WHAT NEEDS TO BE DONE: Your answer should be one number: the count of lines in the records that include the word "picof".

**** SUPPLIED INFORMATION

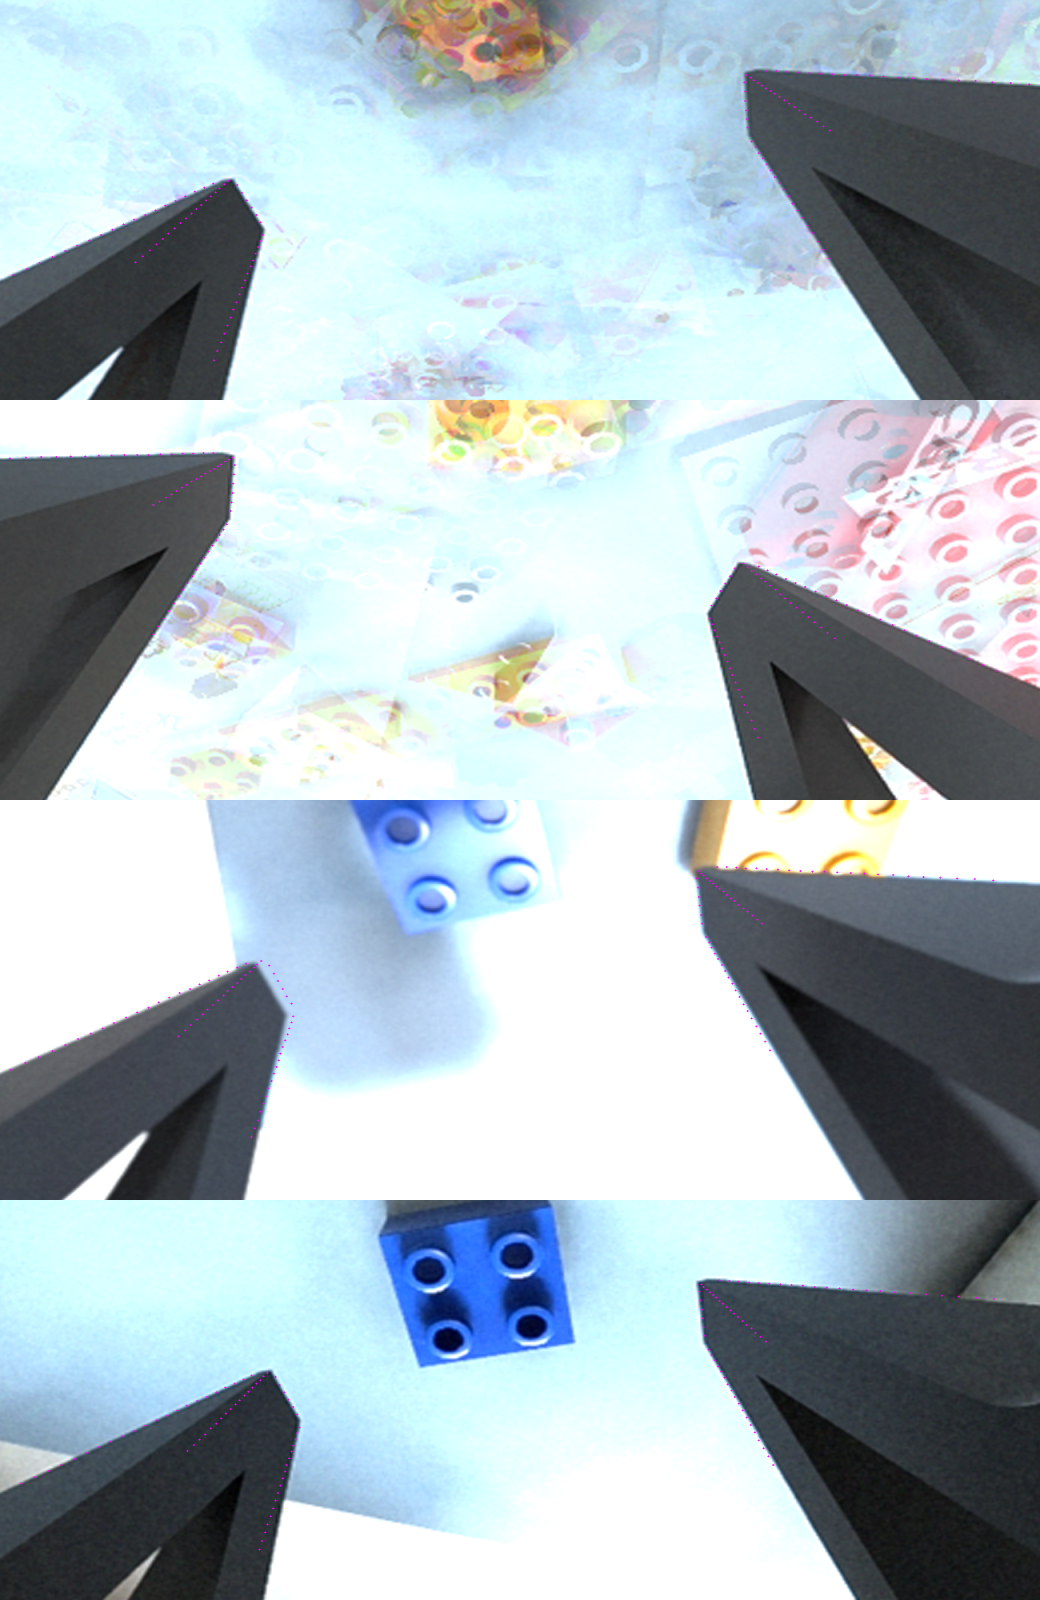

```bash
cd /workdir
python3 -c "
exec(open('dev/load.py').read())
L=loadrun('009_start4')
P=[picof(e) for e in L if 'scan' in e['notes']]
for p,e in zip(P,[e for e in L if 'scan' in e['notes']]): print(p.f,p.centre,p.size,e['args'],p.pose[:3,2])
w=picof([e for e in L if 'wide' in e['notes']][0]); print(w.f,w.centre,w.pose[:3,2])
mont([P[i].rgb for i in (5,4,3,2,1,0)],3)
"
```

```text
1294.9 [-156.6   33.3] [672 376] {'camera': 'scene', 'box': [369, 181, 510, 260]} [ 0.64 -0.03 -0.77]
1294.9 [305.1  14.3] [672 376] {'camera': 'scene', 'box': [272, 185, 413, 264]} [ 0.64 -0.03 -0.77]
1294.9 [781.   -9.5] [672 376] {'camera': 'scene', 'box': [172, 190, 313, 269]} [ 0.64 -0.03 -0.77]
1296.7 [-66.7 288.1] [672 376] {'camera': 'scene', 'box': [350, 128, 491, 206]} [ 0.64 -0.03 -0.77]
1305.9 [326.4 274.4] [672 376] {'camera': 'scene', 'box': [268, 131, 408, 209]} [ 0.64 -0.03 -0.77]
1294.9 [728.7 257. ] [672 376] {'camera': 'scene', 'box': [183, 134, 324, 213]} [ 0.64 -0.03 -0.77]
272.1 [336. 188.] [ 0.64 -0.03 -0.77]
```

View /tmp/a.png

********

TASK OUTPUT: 2